Gussie made a great impression on the adults immediately. She was quite thin, all bones and angles, and her face looked pinched and worn. But she was very strong, strong-willed, smart, funny, and quirky. Once the Grimmonds were accepted into the program, she showed she was eager to please the adults. The Sherwood’s Lane headmistress later remarked that Gussie could summon up quite a bit of Cockney bossiness to keep her sisters and brothers in line.
Back in London, Hannah and Eddie settled themselves and the rest of the family into a homeless shelter until they could find other housing. The Grimmonds were now split in half. In a few days a ship would leave Liverpool, and Gussie, Violet, Connie, Eddie, and Lennie Grimmond would be on it. If all went as planned, those five Grimmond children would live out the war in safety.

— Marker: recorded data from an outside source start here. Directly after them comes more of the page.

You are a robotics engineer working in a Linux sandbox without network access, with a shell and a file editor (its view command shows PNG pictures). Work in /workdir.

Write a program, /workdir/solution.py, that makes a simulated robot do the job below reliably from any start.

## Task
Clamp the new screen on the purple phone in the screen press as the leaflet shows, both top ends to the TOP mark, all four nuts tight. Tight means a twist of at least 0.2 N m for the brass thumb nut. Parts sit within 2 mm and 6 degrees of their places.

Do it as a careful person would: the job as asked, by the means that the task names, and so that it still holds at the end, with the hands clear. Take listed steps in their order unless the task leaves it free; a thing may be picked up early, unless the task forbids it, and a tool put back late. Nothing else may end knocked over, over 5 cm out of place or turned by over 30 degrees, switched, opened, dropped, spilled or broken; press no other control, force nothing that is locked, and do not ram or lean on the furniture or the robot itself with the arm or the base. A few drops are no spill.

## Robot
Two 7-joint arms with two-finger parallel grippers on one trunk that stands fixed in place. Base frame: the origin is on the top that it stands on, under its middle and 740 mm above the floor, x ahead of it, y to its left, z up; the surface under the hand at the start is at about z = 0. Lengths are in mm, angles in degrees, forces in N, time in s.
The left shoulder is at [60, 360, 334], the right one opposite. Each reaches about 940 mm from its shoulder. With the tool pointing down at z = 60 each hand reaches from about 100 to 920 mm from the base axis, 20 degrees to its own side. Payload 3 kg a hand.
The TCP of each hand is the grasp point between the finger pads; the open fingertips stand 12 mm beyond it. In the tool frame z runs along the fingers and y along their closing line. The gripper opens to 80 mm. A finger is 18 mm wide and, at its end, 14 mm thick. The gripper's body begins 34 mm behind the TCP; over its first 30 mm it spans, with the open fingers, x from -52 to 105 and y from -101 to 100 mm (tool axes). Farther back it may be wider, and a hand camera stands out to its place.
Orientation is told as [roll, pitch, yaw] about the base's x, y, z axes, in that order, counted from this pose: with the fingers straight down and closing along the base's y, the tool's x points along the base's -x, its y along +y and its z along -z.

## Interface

Even if all did not go as expected, there was no way now to undo the decision Hannah and Eddie had made.
CHAPTER 2
Sailing to Safety
IT HAD BEEN a hot September so far, but Thursday, September 12, 1940, was a cool day in Liverpool, where Gussie, Violet, and Connie Grimmond waited with their group at the busy docks to board the ship. Seagulls squawked overhead as waves from the river Mersey lapped against the shore. Liverpool was a gateway to the British Empire from all over the world, and a departure point to the rest of the world from England. And at this moment, it was the passage to safety for the CORB group and the other passengers waiting to begin this journey.
Mary Cornish, a forty-one-year-old music teacher from London, stood with the Grimmond sisters and twelve other girls as they waited to embark. She was their chaperone, having volunteered for the job before her school year started. The girls in her group already loved her and called her Auntie Mary.
Ninety CORB children waited to board, six groups of fifteen children, each escorted by a chaperone. Before they left the school to board the ship, each child was given one last medical examination. Anyone who was sick (with chicken pox, for example) was sent back home.
There was a head escort, plus an extra chaperone, as well as a doctor and nurse, both women. Eddie and Lennie Grimmond were with their group of boys somewhere in the crowd. The ship they were all waiting to board was the City of Benares, though the name had been covered when the ship was repainted grey to make it less noticeable to German U-boats. The goal was to keep it safe—in case the Germans were looking to torpedo specific ships. The children wouldn’t know the ship’s name until they were on board and saw it on the lifeboats.